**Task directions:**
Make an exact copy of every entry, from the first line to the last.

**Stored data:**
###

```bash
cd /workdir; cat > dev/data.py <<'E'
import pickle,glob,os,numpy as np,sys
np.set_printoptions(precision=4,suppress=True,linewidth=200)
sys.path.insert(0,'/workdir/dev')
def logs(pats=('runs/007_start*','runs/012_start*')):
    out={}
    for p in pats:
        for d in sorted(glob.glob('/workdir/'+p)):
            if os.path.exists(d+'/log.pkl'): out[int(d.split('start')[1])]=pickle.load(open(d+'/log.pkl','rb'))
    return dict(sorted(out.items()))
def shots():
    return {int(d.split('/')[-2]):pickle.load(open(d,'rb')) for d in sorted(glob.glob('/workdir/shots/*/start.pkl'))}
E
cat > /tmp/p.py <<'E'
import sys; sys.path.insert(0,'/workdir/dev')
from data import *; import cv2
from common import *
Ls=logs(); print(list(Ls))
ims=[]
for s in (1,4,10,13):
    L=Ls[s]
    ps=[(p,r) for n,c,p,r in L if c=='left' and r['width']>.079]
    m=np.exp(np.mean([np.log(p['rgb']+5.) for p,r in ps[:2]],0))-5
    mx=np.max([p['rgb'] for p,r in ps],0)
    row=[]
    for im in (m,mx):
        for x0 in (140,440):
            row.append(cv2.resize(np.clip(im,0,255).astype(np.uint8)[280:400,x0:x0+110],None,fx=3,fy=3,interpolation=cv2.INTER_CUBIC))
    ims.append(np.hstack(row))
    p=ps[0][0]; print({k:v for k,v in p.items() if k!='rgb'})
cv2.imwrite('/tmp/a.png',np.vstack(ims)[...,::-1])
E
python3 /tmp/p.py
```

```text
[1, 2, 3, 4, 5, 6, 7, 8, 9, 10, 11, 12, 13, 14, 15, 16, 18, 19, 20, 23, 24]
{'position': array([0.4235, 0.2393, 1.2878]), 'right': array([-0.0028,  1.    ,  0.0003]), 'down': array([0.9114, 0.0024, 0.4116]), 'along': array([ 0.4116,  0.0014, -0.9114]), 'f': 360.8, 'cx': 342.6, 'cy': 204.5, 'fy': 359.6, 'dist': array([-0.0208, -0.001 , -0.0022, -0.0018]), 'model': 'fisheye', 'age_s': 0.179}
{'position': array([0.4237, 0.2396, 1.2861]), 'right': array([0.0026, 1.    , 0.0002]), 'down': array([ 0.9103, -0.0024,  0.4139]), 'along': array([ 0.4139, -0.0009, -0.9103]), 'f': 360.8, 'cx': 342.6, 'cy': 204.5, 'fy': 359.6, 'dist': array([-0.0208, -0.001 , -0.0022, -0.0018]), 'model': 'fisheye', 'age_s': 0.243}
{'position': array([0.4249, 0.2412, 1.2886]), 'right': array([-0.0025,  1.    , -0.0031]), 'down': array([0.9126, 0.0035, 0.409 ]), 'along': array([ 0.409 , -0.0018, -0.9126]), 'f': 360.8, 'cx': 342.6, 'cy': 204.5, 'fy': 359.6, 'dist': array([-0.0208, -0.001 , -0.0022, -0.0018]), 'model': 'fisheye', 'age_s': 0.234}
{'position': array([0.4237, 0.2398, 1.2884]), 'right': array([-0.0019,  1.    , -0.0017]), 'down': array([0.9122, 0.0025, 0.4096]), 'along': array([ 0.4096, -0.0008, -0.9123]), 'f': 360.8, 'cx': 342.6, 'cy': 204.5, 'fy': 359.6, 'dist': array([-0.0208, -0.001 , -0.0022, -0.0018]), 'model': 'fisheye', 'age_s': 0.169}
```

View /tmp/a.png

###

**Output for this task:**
```bash
cd /workdir; cat > dev/data.py <<'E'
import pickle,glob,os,numpy as np,sys
np.set_printoptions(precision=4,suppress=True,linewidth=200)
sys.path.insert(0,'/workdir/dev')
def logs(pats=('runs/007_start*','runs/012_start*')):
    out={}
    for p in pats:
        for d in sorted(glob.glob('/workdir/'+p)):
            if os.path.exists(d+'/log.pkl'): out[int(d.split('start')[1])]=pickle.load(open(d+'/log.pkl','rb'))
    return dict(sorted(out.items()))
def shots():
    return {int(d.split('/')[-2]):pickle.load(open(d,'rb')) for d in sorted(glob.glob('/workdir/shots/*/start.pkl'))}
E
cat > /tmp/p.py <<'E'
import sys; sys.path.insert(0,'/workdir/dev')
from data import *; import cv2
from common import *
Ls=logs(); print(list(Ls))
ims=[]
for s in (1,4,10,13):
    L=Ls[s]
    ps=[(p,r) for n,c,p,r in L if c=='left' and r['width']>.079]
    m=np.exp(np.mean([np.log(p['rgb']+5.) for p,r in ps[:2]],0))-5
    mx=np.max([p['rgb'] for p,r in ps],0)
    row=[]
    for im in (m,mx):
        for x0 in (140,440):
            row.append(cv2.resize(np.clip(im,0,255).astype(np.uint8)[280:400,x0:x0+110],None,fx=3,fy=3,interpolation=cv2.INTER_CUBIC))
    ims.append(np.hstack(row))
    p=ps[0][0]; print({k:v for k,v in p.items() if k!='rgb'})
cv2.imwrite('/tmp/a.png',np.vstack(ims)[...,::-1])
E
python3 /tmp/p.py
```

```text
[1, 2, 3, 4, 5, 6, 7, 8, 9, 10, 11, 12, 13, 14, 15, 16, 18, 19, 20, 23, 24]
{'position': array([0.4235, 0.2393, 1.2878]), 'right': array([-0.0028,  1.    ,  0.0003]), 'down': array([0.9114, 0.0024, 0.4116]), 'along': array([ 0.4116,  0.0014, -0.9114]), 'f': 360.8, 'cx': 342.6, 'cy': 204.5, 'fy': 359.6, 'dist': array([-0.0208, -0.001 , -0.0022, -0.0018]), 'model': 'fisheye', 'age_s': 0.179}
{'position': array([0.4237, 0.2396, 1.2861]), 'right': array([0.0026, 1.    , 0.0002]), 'down': array([ 0.9103, -0.0024,  0.4139]), 'along': array([ 0.4139, -0.0009, -0.9103]), 'f': 360.8, 'cx': 342.6, 'cy': 204.5, 'fy': 359.6, 'dist': array([-0.0208, -0.001 , -0.0022, -0.0018]), 'model': 'fisheye', 'age_s': 0.243}
{'position': array([0.4249, 0.2412, 1.2886]), 'right': array([-0.0025,  1.    , -0.0031]), 'down': array([0.9126, 0.0035, 0.409 ]), 'along': array([ 0.409 , -0.0018, -0.9126]), 'f': 360.8, 'cx': 342.6, 'cy': 204.5, 'fy': 359.6, 'dist': array([-0.0208, -0.001 , -0.0022, -0.0018]), 'model': 'fisheye', 'age_s': 0.234}
{'position': array([0.4237, 0.2398, 1.2884]), 'right': array([-0.0019,  1.    , -0.0017]), 'down': array([0.9122, 0.0025, 0.4096]), 'along': array([ 0.4096, -0.0008, -0.9123]), 'f': 360.8, 'cx': 342.6, 'cy': 204.5, 'fy': 359.6, 'dist': array([-0.0208, -0.001 , -0.0022, -0.0018]), 'model': 'fisheye', 'age_s': 0.169}
```

View /tmp/a.png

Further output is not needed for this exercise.